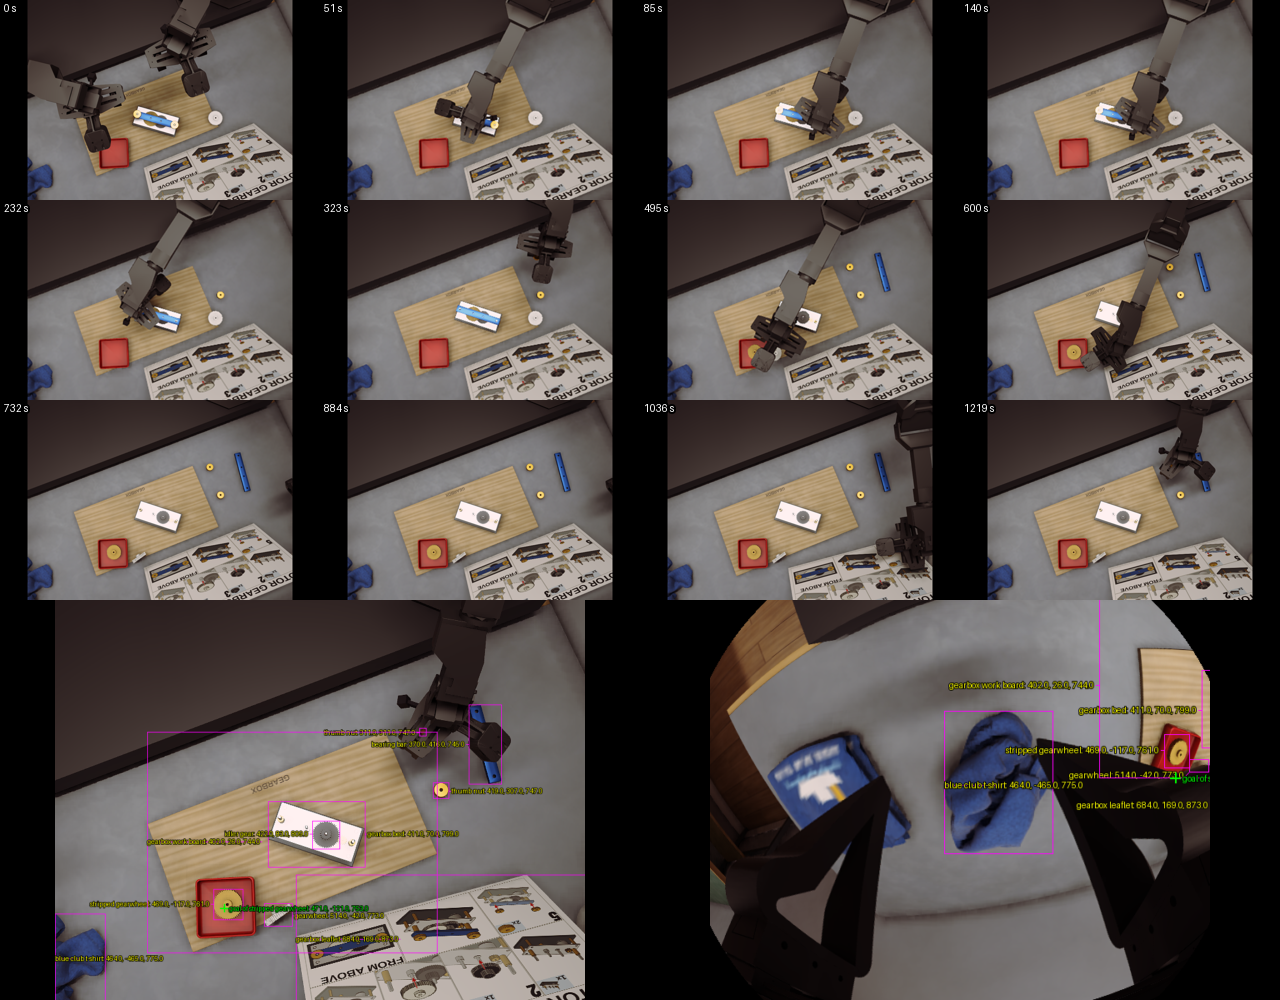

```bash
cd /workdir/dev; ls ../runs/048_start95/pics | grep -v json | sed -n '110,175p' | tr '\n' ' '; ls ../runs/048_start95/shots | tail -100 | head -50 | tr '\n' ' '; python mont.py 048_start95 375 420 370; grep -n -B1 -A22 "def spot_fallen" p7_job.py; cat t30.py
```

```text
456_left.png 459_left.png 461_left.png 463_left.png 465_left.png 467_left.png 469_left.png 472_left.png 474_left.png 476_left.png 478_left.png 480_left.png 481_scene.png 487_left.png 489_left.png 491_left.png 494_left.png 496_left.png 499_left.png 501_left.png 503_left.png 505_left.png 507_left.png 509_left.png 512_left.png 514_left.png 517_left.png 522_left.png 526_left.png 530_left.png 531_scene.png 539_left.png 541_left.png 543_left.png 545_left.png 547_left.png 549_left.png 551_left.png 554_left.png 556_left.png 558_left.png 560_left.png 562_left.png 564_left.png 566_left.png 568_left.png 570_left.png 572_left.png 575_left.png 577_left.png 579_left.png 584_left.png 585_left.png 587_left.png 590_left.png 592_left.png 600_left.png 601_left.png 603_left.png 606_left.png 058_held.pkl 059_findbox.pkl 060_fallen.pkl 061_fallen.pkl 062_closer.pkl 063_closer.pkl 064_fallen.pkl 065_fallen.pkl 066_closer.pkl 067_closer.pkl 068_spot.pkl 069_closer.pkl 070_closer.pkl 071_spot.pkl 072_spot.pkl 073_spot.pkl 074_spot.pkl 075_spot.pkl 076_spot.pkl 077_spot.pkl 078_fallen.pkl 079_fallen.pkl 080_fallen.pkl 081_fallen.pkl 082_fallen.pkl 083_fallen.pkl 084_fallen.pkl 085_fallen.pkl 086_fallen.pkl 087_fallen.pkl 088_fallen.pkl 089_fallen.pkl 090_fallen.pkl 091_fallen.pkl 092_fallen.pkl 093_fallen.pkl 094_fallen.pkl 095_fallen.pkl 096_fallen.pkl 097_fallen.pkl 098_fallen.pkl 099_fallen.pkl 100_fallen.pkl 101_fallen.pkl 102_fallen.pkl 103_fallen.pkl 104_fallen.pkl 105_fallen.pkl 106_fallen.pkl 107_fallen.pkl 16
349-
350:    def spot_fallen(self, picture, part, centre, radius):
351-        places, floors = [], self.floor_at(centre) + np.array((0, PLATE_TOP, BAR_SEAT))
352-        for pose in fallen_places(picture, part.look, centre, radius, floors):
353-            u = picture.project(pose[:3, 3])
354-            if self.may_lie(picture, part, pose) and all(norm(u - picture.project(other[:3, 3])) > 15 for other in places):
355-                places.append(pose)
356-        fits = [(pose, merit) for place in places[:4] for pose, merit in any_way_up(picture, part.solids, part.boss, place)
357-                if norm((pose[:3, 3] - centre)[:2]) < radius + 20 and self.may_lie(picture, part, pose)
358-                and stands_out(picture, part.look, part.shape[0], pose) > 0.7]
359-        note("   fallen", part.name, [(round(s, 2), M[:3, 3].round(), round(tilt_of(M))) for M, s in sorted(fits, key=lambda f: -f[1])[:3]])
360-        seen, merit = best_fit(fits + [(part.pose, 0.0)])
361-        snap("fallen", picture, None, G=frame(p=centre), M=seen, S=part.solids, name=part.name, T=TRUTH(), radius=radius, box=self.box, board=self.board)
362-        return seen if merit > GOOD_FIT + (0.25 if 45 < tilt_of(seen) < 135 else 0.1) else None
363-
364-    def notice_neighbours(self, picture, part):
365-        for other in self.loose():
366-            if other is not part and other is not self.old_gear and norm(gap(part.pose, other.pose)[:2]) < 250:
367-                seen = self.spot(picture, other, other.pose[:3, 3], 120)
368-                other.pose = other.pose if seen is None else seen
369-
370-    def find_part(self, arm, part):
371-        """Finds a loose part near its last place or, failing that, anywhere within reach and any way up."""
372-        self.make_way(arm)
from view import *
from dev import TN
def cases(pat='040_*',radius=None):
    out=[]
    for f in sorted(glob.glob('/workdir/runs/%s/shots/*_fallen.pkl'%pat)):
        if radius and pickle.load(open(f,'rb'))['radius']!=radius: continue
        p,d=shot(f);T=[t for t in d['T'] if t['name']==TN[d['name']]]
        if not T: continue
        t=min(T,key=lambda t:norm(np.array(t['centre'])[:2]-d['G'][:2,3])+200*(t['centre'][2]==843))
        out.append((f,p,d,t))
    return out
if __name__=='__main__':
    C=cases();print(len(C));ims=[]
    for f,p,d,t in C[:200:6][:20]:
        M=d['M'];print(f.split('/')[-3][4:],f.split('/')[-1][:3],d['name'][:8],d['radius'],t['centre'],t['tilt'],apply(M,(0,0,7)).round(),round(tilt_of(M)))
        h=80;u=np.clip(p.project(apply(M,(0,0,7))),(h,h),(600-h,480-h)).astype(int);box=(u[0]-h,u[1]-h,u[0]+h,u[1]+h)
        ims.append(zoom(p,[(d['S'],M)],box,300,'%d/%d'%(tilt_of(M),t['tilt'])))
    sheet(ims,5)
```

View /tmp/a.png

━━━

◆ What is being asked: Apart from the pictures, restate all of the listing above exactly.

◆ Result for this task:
```bash
cd /workdir/dev; ls ../runs/048_start95/pics | grep -v json | sed -n '110,175p' | tr '\n' ' '; ls ../runs/048_start95/shots | tail -100 | head -50 | tr '\n' ' '; python mont.py 048_start95 375 420 370; grep -n -B1 -A22 "def spot_fallen" p7_job.py; cat t30.py
```

```text
456_left.png 459_left.png 461_left.png 463_left.png 465_left.png 467_left.png 469_left.png 472_left.png 474_left.png 476_left.png 478_left.png 480_left.png 481_scene.png 487_left.png 489_left.png 491_left.png 494_left.png 496_left.png 499_left.png 501_left.png 503_left.png 505_left.png 507_left.png 509_left.png 512_left.png 514_left.png 517_left.png 522_left.png 526_left.png 530_left.png 531_scene.png 539_left.png 541_left.png 543_left.png 545_left.png 547_left.png 549_left.png 551_left.png 554_left.png 556_left.png 558_left.png 560_left.png 562_left.png 564_left.png 566_left.png 568_left.png 570_left.png 572_left.png 575_left.png 577_left.png 579_left.png 584_left.png 585_left.png 587_left.png 590_left.png 592_left.png 600_left.png 601_left.png 603_left.png 606_left.png 058_held.pkl 059_findbox.pkl 060_fallen.pkl 061_fallen.pkl 062_closer.pkl 063_closer.pkl 064_fallen.pkl 065_fallen.pkl 066_closer.pkl 067_closer.pkl 068_spot.pkl 069_closer.pkl 070_closer.pkl 071_spot.pkl 072_spot.pkl 073_spot.pkl 074_spot.pkl 075_spot.pkl 076_spot.pkl 077_spot.pkl 078_fallen.pkl 079_fallen.pkl 080_fallen.pkl 081_fallen.pkl 082_fallen.pkl 083_fallen.pkl 084_fallen.pkl 085_fallen.pkl 086_fallen.pkl 087_fallen.pkl 088_fallen.pkl 089_fallen.pkl 090_fallen.pkl 091_fallen.pkl 092_fallen.pkl 093_fallen.pkl 094_fallen.pkl 095_fallen.pkl 096_fallen.pkl 097_fallen.pkl 098_fallen.pkl 099_fallen.pkl 100_fallen.pkl 101_fallen.pkl 102_fallen.pkl 103_fallen.pkl 104_fallen.pkl 105_fallen.pkl 106_fallen.pkl 107_fallen.pkl 16
349-
350:    def spot_fallen(self, picture, part, centre, radius):
351-        places, floors = [], self.floor_at(centre) + np.array((0, PLATE_TOP, BAR_SEAT))
352-        for pose in fallen_places(picture, part.look, centre, radius, floors):
353-            u = picture.project(pose[:3, 3])
354-            if self.may_lie(picture, part, pose) and all(norm(u - picture.project(other[:3, 3])) > 15 for other in places):
355-                places.append(pose)
356-        fits = [(pose, merit) for place in places[:4] for pose, merit in any_way_up(picture, part.solids, part.boss, place)
357-                if norm((pose[:3, 3] - centre)[:2]) < radius + 20 and self.may_lie(picture, part, pose)
358-                and stands_out(picture, part.look, part.shape[0], pose) > 0.7]
359-        note("   fallen", part.name, [(round(s, 2), M[:3, 3].round(), round(tilt_of(M))) for M, s in sorted(fits, key=lambda f: -f[1])[:3]])
360-        seen, merit = best_fit(fits + [(part.pose, 0.0)])
361-        snap("fallen", picture, None, G=frame(p=centre), M=seen, S=part.solids, name=part.name, T=TRUTH(), radius=radius, box=self.box, board=self.board)
362-        return seen if merit > GOOD_FIT + (0.25 if 45 < tilt_of(seen) < 135 else 0.1) else None
363-
364-    def notice_neighbours(self, picture, part):
365-        for other in self.loose():
366-            if other is not part and other is not self.old_gear and norm(gap(part.pose, other.pose)[:2]) < 250:
367-                seen = self.spot(picture, other, other.pose[:3, 3], 120)
368-                other.pose = other.pose if seen is None else seen
369-
370-    def find_part(self, arm, part):
371-        """Finds a loose part near its last place or, failing that, anywhere within reach and any way up."""
372-        self.make_way(arm)
from view import *
from dev import TN
def cases(pat='040_*',radius=None):
    out=[]
    for f in sorted(glob.glob('/workdir/runs/%s/shots/*_fallen.pkl'%pat)):
        if radius and pickle.load(open(f,'rb'))['radius']!=radius: continue
        p,d=shot(f);T=[t for t in d['T'] if t['name']==TN[d['name']]]
        if not T: continue
        t=min(T,key=lambda t:norm(np.array(t['centre'])[:2]-d['G'][:2,3])+200*(t['centre'][2]==843))
        out.append((f,p,d,t))
    return out
if __name__=='__main__':
    C=cases();print(len(C));ims=[]
    for f,p,d,t in C[:200:6][:20]:
        M=d['M'];print(f.split('/')[-3][4:],f.split('/')[-1][:3],d['name'][:8],d['radius'],t['centre'],t['tilt'],apply(M,(0,0,7)).round(),round(tilt_of(M)))
        h=80;u=np.clip(p.project(apply(M,(0,0,7))),(h,h),(600-h,480-h)).astype(int);box=(u[0]-h,u[1]-h,u[0]+h,u[1]+h)
        ims.append(zoom(p,[(d['S'],M)],box,300,'%d/%d'%(tilt_of(M),t['tilt'])))
    sheet(ims,5)
```

View /tmp/a.png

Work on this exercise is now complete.